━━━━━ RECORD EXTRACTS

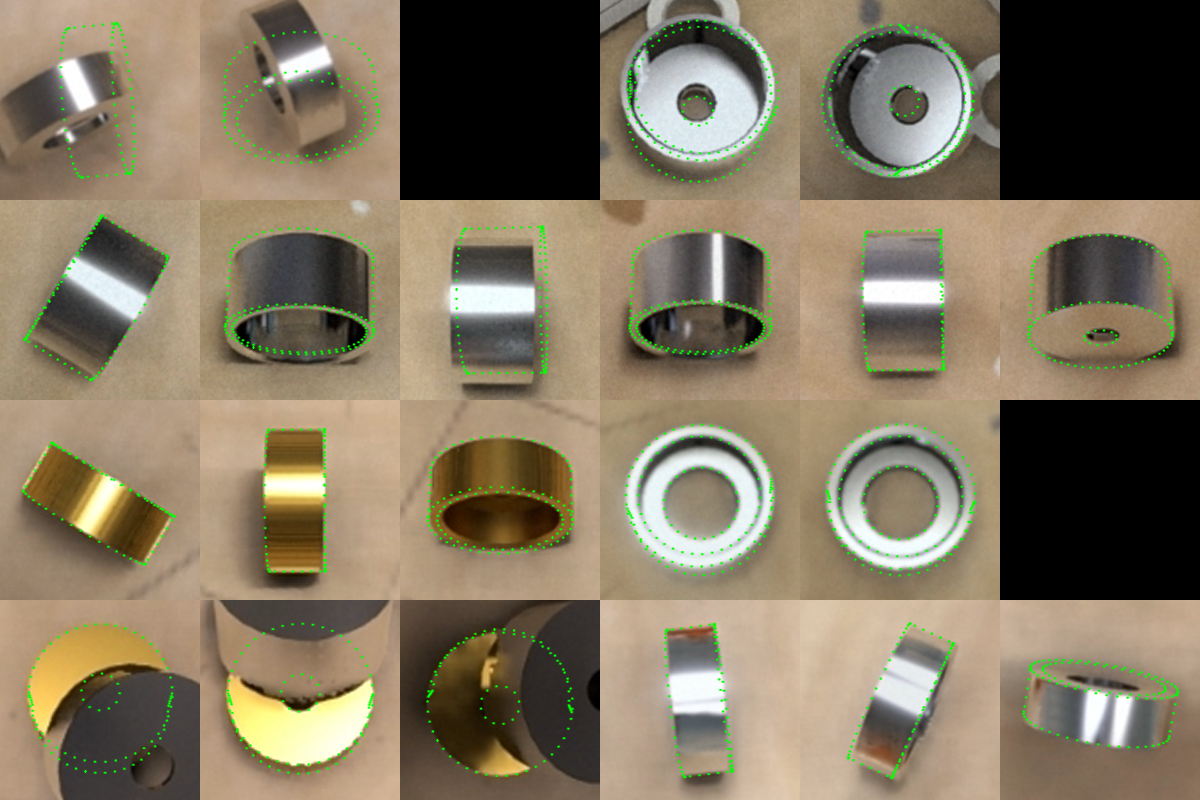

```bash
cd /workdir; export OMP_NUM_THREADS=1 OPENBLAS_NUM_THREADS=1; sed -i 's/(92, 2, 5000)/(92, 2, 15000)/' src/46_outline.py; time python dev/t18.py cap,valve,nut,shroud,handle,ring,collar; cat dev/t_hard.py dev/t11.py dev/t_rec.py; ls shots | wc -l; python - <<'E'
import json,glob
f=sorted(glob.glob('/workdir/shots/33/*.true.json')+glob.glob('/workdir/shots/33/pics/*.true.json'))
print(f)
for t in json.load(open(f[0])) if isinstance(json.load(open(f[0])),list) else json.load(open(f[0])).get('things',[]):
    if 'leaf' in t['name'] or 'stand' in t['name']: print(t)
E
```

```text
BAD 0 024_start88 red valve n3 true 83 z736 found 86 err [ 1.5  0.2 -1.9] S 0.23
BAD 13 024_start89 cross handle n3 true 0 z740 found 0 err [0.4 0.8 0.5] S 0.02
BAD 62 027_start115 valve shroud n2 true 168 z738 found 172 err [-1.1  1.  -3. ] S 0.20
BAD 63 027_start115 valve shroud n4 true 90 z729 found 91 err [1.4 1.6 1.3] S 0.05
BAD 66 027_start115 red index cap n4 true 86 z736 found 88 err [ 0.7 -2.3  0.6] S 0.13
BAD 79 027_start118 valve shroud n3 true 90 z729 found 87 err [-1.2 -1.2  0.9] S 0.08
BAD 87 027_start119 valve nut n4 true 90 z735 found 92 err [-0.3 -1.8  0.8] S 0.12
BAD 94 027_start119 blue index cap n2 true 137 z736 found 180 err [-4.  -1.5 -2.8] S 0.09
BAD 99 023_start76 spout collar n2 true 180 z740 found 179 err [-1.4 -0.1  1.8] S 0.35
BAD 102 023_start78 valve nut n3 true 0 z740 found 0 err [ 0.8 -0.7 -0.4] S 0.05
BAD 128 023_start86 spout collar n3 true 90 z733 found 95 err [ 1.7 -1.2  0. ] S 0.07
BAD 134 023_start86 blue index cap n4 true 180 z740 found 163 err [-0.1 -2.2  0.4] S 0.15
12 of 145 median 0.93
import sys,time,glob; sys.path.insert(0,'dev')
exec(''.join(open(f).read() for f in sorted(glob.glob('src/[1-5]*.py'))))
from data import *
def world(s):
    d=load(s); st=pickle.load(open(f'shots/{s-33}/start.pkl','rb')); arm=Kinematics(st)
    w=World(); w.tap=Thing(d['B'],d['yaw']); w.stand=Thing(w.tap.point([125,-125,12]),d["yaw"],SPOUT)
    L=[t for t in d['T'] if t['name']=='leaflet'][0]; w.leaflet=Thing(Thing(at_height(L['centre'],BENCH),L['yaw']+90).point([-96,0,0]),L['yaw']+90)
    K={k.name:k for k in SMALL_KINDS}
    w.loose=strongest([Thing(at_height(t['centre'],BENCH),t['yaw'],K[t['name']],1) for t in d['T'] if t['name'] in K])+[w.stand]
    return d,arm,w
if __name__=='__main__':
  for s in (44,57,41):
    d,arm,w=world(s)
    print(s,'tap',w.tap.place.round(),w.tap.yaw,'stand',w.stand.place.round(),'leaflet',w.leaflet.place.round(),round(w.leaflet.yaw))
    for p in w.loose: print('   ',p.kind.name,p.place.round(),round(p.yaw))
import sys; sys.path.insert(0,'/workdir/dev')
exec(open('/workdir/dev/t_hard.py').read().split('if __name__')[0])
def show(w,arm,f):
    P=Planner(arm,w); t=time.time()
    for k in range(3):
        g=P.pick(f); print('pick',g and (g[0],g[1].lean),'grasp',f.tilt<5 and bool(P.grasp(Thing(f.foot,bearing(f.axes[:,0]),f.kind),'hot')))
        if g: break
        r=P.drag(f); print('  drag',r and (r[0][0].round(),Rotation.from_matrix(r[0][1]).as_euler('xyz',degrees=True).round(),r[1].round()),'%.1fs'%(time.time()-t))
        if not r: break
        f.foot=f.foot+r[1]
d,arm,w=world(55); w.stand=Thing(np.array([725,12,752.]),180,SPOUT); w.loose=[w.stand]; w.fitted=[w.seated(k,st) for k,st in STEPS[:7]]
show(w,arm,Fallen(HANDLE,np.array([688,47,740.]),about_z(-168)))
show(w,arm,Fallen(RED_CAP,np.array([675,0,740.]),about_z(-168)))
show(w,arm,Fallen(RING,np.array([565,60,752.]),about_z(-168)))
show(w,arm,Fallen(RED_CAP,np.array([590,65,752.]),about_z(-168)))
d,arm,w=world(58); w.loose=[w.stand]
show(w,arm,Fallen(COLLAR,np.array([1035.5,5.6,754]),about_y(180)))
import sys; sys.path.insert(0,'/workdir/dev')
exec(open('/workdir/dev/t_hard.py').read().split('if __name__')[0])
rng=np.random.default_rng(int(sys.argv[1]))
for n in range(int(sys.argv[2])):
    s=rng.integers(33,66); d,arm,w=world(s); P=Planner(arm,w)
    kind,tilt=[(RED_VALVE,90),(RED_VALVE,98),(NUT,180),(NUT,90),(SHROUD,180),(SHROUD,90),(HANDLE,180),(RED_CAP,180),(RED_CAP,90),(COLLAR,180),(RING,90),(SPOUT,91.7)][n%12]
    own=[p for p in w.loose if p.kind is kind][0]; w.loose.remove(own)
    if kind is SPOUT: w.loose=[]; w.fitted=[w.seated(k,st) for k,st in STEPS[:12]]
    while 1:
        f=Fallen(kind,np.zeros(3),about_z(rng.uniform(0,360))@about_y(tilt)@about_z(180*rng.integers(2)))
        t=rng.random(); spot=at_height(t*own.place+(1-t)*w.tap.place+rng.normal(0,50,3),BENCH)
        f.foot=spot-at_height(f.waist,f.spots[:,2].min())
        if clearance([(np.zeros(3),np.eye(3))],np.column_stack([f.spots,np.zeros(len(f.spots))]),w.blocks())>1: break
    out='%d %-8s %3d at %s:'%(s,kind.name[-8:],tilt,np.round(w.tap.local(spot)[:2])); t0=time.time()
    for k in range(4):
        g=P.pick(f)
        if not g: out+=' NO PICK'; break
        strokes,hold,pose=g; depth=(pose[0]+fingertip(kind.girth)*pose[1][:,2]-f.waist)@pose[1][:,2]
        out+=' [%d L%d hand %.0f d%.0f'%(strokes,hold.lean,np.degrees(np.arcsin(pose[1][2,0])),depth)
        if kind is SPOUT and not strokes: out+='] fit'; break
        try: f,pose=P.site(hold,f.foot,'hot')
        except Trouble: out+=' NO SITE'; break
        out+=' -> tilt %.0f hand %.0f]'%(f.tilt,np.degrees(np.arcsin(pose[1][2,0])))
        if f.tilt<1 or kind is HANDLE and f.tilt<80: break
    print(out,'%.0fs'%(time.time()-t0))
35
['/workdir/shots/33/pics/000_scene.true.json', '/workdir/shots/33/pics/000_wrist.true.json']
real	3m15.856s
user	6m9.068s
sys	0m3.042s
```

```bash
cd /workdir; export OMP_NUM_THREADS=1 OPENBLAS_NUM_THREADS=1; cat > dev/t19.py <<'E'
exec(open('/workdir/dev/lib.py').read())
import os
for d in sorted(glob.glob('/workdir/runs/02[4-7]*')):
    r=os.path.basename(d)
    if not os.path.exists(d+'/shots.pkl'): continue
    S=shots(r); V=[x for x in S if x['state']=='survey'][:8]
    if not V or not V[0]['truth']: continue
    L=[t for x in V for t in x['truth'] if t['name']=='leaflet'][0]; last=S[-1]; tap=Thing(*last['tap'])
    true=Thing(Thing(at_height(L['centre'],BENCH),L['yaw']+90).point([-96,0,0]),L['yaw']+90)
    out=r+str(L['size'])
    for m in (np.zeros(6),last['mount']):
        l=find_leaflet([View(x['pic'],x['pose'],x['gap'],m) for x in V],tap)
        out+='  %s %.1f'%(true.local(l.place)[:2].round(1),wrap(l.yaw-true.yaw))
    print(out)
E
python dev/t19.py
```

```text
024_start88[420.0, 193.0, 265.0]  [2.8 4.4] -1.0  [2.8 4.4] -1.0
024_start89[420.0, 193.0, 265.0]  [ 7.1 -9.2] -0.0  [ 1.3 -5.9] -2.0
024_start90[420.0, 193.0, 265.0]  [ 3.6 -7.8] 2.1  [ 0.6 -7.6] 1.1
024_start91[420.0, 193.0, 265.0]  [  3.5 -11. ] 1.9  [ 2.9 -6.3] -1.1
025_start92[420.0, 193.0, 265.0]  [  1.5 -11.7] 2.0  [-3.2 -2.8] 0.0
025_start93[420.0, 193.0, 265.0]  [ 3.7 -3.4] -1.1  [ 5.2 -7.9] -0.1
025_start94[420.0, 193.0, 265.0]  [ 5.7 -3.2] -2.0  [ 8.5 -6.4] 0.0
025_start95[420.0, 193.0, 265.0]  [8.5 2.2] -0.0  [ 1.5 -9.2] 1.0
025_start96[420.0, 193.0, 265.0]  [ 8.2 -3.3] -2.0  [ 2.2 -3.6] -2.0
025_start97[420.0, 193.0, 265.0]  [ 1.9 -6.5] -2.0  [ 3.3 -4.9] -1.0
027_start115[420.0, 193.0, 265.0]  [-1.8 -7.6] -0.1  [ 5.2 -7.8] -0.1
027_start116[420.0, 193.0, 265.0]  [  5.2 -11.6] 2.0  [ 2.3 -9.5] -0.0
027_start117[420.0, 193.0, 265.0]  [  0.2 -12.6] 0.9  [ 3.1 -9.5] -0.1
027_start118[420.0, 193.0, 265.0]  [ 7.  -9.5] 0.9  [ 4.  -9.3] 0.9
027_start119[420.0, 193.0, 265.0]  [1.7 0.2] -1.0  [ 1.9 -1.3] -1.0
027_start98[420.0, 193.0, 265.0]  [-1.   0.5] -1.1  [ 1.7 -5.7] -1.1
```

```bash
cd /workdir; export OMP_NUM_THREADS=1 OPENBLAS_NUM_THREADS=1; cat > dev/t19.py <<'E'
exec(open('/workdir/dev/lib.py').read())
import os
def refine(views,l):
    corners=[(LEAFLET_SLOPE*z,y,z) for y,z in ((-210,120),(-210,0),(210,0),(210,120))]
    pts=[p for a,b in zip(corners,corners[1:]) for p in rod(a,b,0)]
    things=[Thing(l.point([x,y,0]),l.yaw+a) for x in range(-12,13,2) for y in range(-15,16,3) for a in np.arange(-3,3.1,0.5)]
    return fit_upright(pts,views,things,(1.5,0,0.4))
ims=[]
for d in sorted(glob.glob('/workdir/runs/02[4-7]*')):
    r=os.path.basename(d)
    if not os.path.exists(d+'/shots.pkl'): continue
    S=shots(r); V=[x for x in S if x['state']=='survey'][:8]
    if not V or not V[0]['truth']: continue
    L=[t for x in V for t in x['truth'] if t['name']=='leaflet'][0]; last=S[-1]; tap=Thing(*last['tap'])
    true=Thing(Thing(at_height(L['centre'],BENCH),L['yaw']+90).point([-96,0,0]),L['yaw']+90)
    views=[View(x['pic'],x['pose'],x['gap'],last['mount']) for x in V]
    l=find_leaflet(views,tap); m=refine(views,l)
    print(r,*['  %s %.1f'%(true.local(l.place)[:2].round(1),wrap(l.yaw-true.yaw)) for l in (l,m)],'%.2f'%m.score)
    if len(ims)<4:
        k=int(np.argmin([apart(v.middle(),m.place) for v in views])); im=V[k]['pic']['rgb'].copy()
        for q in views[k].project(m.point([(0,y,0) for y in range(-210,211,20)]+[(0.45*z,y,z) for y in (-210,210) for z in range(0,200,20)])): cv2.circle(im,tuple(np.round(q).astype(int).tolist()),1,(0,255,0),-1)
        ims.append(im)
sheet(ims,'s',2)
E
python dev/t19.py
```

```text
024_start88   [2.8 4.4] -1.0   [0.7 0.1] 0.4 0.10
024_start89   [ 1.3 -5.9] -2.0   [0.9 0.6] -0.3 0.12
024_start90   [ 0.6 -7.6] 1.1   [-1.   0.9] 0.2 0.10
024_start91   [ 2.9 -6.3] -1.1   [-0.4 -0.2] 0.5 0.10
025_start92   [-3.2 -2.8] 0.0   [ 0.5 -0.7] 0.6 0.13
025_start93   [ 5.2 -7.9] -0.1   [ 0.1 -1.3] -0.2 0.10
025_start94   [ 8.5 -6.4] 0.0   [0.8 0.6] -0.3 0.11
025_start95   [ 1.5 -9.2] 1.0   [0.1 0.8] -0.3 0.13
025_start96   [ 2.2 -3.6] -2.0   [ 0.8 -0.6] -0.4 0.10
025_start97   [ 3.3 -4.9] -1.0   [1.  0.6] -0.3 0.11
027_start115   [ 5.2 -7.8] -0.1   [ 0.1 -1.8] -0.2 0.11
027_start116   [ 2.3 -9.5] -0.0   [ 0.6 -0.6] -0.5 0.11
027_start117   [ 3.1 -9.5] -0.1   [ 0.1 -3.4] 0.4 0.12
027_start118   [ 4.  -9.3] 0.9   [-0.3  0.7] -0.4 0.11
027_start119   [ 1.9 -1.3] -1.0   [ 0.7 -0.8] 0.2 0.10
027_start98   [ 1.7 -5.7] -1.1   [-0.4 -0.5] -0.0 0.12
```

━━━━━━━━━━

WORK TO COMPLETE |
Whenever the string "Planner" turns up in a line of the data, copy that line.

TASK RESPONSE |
    P=Planner(arm,w); t=time.time()
    s=rng.integers(33,66); d,arm,w=world(s); P=Planner(arm,w)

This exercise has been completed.